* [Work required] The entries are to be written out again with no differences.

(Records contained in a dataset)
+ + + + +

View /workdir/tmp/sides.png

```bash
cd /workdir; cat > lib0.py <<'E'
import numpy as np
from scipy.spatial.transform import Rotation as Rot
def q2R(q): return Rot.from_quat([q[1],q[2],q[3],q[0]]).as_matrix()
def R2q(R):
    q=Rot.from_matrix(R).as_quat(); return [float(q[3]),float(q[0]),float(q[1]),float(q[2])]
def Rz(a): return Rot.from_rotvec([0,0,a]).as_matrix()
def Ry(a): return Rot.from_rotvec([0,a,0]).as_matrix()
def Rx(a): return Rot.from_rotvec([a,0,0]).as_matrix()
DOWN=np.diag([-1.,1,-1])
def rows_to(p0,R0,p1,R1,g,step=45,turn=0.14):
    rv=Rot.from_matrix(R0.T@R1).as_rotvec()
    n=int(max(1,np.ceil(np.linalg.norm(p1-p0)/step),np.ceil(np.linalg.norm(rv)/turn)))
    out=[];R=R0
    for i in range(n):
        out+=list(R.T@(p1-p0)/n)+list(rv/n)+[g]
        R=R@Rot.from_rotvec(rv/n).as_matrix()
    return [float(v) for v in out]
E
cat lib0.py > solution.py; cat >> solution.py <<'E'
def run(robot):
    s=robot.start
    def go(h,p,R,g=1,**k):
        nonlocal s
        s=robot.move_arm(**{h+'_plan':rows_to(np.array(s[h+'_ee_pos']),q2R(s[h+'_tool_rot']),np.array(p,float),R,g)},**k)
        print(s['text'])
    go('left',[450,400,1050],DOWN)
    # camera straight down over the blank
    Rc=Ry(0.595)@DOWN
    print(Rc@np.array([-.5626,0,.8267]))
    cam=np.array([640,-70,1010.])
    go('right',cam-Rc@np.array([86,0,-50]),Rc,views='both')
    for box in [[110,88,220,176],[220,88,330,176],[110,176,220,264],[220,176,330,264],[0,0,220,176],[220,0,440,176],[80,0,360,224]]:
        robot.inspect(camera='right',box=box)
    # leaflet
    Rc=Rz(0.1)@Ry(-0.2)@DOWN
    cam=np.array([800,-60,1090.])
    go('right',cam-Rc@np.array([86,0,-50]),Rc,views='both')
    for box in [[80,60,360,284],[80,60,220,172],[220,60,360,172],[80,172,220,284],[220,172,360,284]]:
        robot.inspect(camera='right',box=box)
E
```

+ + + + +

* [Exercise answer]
View /workdir/tmp/sides.png

```bash
cd /workdir; cat > lib0.py <<'E'
import numpy as np
from scipy.spatial.transform import Rotation as Rot
def q2R(q): return Rot.from_quat([q[1],q[2],q[3],q[0]]).as_matrix()
def R2q(R):
    q=Rot.from_matrix(R).as_quat(); return [float(q[3]),float(q[0]),float(q[1]),float(q[2])]
def Rz(a): return Rot.from_rotvec([0,0,a]).as_matrix()
def Ry(a): return Rot.from_rotvec([0,a,0]).as_matrix()
def Rx(a): return Rot.from_rotvec([a,0,0]).as_matrix()
DOWN=np.diag([-1.,1,-1])
def rows_to(p0,R0,p1,R1,g,step=45,turn=0.14):
    rv=Rot.from_matrix(R0.T@R1).as_rotvec()
    n=int(max(1,np.ceil(np.linalg.norm(p1-p0)/step),np.ceil(np.linalg.norm(rv)/turn)))
    out=[];R=R0
    for i in range(n):
        out+=list(R.T@(p1-p0)/n)+list(rv/n)+[g]
        R=R@Rot.from_rotvec(rv/n).as_matrix()
    return [float(v) for v in out]
E
cat lib0.py > solution.py; cat >> solution.py <<'E'
def run(robot):
    s=robot.start
    def go(h,p,R,g=1,**k):
        nonlocal s
        s=robot.move_arm(**{h+'_plan':rows_to(np.array(s[h+'_ee_pos']),q2R(s[h+'_tool_rot']),np.array(p,float),R,g)},**k)
        print(s['text'])
    go('left',[450,400,1050],DOWN)
    # camera straight down over the blank
    Rc=Ry(0.595)@DOWN
    print(Rc@np.array([-.5626,0,.8267]))
    cam=np.array([640,-70,1010.])
    go('right',cam-Rc@np.array([86,0,-50]),Rc,views='both')
    for box in [[110,88,220,176],[220,88,330,176],[110,176,220,264],[220,176,330,264],[0,0,220,176],[220,0,440,176],[80,0,360,224]]:
        robot.inspect(camera='right',box=box)
    # leaflet
    Rc=Rz(0.1)@Ry(-0.2)@DOWN
    cam=np.array([800,-60,1090.])
    go('right',cam-Rc@np.array([86,0,-50]),Rc,views='both')
    for box in [[80,60,360,284],[80,60,220,172],[220,60,360,172],[80,172,220,284],[220,172,360,284]]:
        robot.inspect(camera='right',box=box)
E
```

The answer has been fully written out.